Tetapi atmosfer seakan membakar bumi. Langit bergemuruh seperti akan pecah
berkeping-keping dan mengujam bumi. Tetesan air sisa hujan sore tadi seperti
air keras yang membakar habis semak belukar.
Hening.
Aku hanya bisa merasakan desiran darah yang hebat dalam nadi ku. Seiring denyut
jantung yang sudah tak mampu ku hitung. Tatapan kosong mataku hanya menjurus
pada adegan sepasang muda mudi yang baru saja mendeklamirkan diri mereka dengan
status baru. Kekasih.
Hey,
aku hanya paham adegan sperti ini di ftv. Haram bagiku mempercayai yang sedang
ku lihat ini adalah adegan di dunia nyata. Di depan mata ku. Oleh orang yang
harusnya bisa ku kenal lebih dekat.
Sungguh,
saraf ku terasa mati. Aroma tanah sisa hujan hambar. Angin yang masih
menerbangkan gerimis sungguhlah tidak terasa. Meski sebagian pakaian terlihat
titik tetesan air. Aku hanya merasa ada kita bertiga di tempat itu.
Gelap.
Terasa hanya ada dua sorotan lampu pentas kepada dua orang yang tengah memuja
satu sama lain dan seorang yang berdiri menatap nanar kisah yang seharusnya
tidak terjadi. Aku. Bumi serasa bermagnet hebat. Tak se inci pun kaki bisa ku
angkat. Ingin rasanya berlari menuruni lereng dan menghilang di belahan bumi
lainnya. Ya, seperti kisah di novel kesukaanmu.
Bibir
danau kelimutu yang anggun menjadi saksi betapa aku lupa akan rumus kehidupan “kalau kita menyukai orang lain, maka tidak
otomatis orang itu menyukai kita. Jangan egois, jangan GR” dan segala rumus
kegalauan yang intinya membangunkan ku dari mimpi buruk yang ku indah kan
sendiri, dari angan yang sejatinya tidak pernah ada, dari harapan yang
sepenuhnya kosong, dari cinta yang bertepuk sebelah tangan.
Tak
ada air mata yang menetes di pipi yang merona oleh suhu dingin danau kelimutu.
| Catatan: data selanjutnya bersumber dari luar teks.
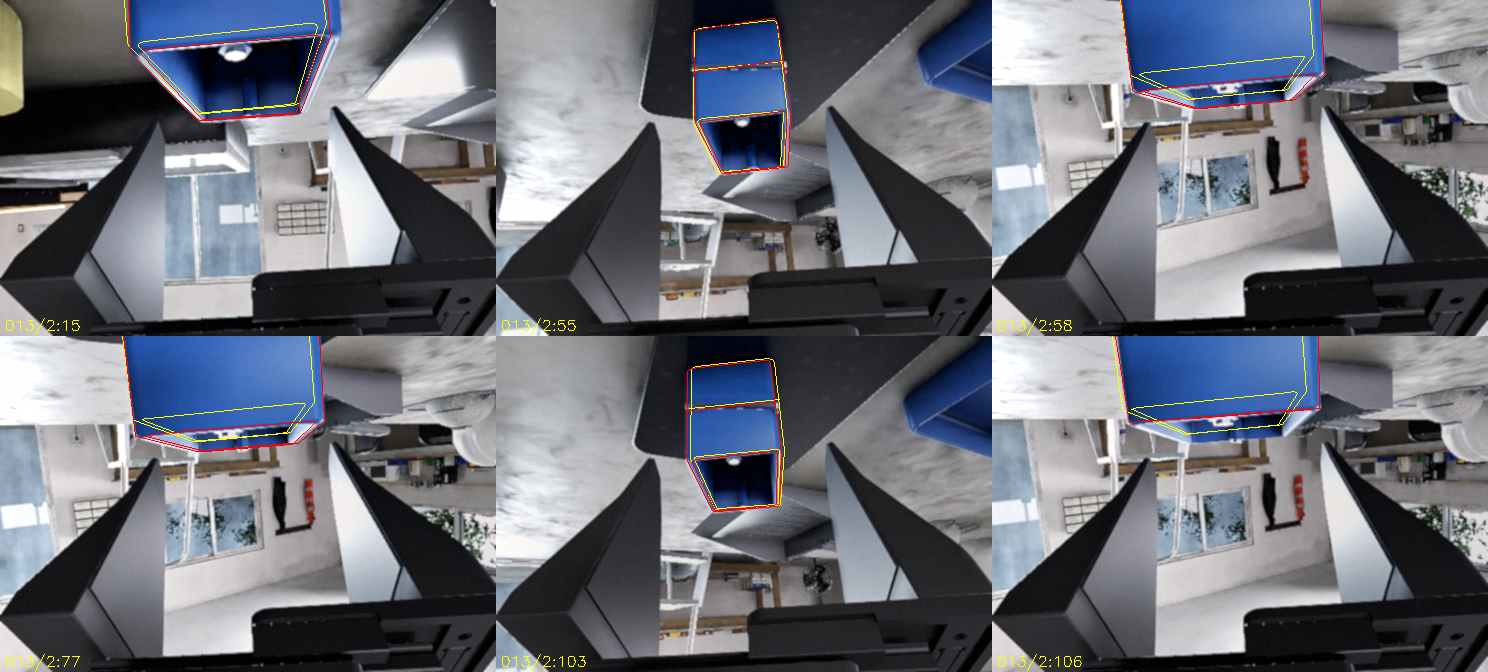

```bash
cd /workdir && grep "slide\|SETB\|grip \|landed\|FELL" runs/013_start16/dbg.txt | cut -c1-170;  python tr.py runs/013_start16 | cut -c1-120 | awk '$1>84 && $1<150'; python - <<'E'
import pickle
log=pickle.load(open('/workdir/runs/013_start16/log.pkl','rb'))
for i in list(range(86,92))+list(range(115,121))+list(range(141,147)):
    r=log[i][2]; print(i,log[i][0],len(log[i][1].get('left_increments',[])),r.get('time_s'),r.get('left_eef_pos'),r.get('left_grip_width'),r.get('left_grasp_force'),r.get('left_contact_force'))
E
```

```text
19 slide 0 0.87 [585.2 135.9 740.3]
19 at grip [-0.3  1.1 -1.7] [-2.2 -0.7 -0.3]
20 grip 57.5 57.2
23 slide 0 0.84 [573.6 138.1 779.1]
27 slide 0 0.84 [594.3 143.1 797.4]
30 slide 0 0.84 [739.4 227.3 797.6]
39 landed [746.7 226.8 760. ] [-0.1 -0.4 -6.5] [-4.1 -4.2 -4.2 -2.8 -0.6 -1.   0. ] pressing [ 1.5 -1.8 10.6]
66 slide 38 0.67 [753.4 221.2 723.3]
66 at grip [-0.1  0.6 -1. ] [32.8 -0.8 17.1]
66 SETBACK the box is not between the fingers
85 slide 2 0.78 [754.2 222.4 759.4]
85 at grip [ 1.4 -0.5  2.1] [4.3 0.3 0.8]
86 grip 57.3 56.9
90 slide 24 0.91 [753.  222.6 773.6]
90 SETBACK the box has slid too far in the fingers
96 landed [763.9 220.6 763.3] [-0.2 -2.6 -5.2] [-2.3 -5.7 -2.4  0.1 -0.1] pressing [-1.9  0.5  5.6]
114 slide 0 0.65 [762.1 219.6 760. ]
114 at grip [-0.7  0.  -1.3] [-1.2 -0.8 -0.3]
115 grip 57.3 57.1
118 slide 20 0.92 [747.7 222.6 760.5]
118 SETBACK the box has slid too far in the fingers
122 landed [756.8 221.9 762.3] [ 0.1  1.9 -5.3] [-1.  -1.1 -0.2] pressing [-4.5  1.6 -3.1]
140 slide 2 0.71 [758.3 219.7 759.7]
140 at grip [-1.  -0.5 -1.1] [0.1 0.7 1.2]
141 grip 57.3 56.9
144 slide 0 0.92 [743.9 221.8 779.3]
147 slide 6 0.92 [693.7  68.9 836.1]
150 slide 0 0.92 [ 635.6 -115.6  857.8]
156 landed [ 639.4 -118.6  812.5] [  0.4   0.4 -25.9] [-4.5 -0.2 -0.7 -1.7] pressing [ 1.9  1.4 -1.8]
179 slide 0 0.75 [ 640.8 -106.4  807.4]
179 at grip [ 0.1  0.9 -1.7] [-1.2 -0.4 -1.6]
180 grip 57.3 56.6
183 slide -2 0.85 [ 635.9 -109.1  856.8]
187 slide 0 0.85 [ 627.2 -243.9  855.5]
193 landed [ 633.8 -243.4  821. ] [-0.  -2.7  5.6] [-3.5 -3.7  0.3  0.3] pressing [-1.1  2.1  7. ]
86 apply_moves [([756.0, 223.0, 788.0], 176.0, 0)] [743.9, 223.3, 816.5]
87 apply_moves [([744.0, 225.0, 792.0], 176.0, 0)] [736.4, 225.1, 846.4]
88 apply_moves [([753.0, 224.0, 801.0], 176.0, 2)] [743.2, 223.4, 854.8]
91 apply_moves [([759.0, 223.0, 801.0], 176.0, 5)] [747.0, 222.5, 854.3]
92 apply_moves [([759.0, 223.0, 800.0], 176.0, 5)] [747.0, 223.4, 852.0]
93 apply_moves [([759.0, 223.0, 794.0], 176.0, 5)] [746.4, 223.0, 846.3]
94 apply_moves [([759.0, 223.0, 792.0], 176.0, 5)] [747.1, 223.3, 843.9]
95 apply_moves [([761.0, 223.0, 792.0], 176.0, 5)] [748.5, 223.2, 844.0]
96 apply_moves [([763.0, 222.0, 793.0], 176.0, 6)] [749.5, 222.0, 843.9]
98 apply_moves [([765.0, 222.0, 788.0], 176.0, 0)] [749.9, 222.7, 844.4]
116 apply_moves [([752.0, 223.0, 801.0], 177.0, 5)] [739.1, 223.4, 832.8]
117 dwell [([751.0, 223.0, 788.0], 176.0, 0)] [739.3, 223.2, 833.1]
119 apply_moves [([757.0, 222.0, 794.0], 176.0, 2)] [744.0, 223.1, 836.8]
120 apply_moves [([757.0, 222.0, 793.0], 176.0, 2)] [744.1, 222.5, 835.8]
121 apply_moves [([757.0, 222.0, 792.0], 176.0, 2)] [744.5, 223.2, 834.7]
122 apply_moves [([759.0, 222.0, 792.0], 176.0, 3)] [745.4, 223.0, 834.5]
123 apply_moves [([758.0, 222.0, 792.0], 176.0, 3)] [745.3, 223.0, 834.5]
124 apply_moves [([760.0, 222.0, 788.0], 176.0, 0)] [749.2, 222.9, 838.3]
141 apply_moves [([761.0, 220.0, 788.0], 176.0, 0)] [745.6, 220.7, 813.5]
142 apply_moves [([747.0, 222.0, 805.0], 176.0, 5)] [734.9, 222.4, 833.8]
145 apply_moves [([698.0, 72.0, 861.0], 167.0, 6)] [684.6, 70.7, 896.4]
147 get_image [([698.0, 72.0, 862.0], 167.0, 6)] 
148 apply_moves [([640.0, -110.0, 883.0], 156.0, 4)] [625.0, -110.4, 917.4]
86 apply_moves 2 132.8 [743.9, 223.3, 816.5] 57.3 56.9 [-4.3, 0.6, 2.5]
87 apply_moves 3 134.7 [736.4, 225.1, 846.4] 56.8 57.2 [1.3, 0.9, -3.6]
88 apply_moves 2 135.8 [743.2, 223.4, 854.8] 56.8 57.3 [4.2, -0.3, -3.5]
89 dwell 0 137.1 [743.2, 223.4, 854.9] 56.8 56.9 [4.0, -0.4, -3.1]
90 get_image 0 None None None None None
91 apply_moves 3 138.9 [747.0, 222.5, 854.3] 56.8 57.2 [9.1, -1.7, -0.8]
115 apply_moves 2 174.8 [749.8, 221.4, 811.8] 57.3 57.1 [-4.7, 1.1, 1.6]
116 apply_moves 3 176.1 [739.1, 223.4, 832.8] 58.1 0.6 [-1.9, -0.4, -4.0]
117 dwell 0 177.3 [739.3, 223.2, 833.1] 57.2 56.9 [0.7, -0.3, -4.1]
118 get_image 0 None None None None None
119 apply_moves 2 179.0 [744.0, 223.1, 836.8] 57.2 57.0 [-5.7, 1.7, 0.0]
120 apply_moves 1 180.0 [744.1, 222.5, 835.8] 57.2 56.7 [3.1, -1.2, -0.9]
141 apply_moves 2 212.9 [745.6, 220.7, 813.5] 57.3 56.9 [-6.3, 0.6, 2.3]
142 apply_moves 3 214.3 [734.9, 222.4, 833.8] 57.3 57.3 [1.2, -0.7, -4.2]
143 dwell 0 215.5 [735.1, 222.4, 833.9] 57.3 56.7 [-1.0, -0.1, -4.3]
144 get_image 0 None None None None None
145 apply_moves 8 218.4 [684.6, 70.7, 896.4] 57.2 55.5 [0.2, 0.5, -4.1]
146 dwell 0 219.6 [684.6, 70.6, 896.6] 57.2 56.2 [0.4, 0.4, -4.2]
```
Terlalu tak bisa air mata memperjelas betapa tercabik-cabiknya hati. Hanya tak
terdengar, raungan hatiku lebih keras dari guntur sore tadi. Kemudian aku hanya
melihat dengan rinci bagaimana kau wahai pria idaman bergerak perlahan berlutut
di hadapan wanita pilihanmu. Dengan wajah gagah meyakinkan, mengeluarkan cincin
dan perlahan mengatakan “jadilah istriku”.
Tuhan,
cabut nyawa ku detik ini juga.
Danau
kelimutu adalah salah satu destinasi impian ku sejak dulu. Saat ini adalah
kesempatan emas untuk mewujdkannya. Desninasi yamg belum seindonnesia tahu
betapa tuhan maha sempurna menciptakan alam untuk para mahluknya.
Bersama
kalian sahabat-sahabat lama, para backpacker pemula, fotografer pemula, pecinta
alam pemula. Terpisah oleh kesibukan akademik di perguruan tinggi yang terpisah
oleh laut dan selat, kini kita berkumpul tempat tongkrongan favorit jaman
seragam putih abu-abu. Anjungan pantai yang remang-remang selepas senja bersama
cangkir-cangkir kopi yang hampir tak bersisa bersama kita petang ini.
Perjalanan
ke kelimutu murni dadakan. Dua hari setelah kumpul-kumpul singkat di anjungan remang-remang
kami memutuskan menjenguk danau tiga warna yang elok itu. Saat di anjungan saya
sempat bertanya pada didit, si fotografer kelas internasional wanna be,
“Kok
buru-buru amat, Dit? Kita ga ada kenalan di sana. Ke sananya gimana? Udah ada
yang pernah pergi gitu? Belum ada persiapan nih. Ribet ah..”
“Bawel..!!
kamu yang ribet. Lha tinggal pergi aja. Naik mobil, nyebrang, naik mobil lagi,
mendaki bentar, nyampe kita.”
“Tapi
butuh persiapan Dit.!” Aku agak sedikit meajuk.
“Dasar
cewek ya. Ribet mulu bawaannya. Kita gak nyampe seminggu di sana.” Didit tampak
mneghela napas beberapa kali.
“Maklum
napa dit. Aku kira bakal semingguan atau dua minggu lagi”
“Riri
bawel, dengar bro mu ini baik-baik. Kita pergi dadakan, bener. Kenapa? Akan ada
peristiwa besar yang akan terjadi nanti di sana.”
“Apa?”
“LAMARAN..!!!”
TITIK.
Aku
hanya mampu mengingat sepenggal percakapan ku dengan Didit. Lamaran yang
dimaksud Didit ternayata yang kini ku saksikan di depan mata. Dalam hati aku
hanya mampu menertawai diri sendiri. Rasa GR ku selangit yang menduga lamaran
yang dimaksud Didit adalah lamaran dia untuk ku. Iya, harusnya memang untuk ku.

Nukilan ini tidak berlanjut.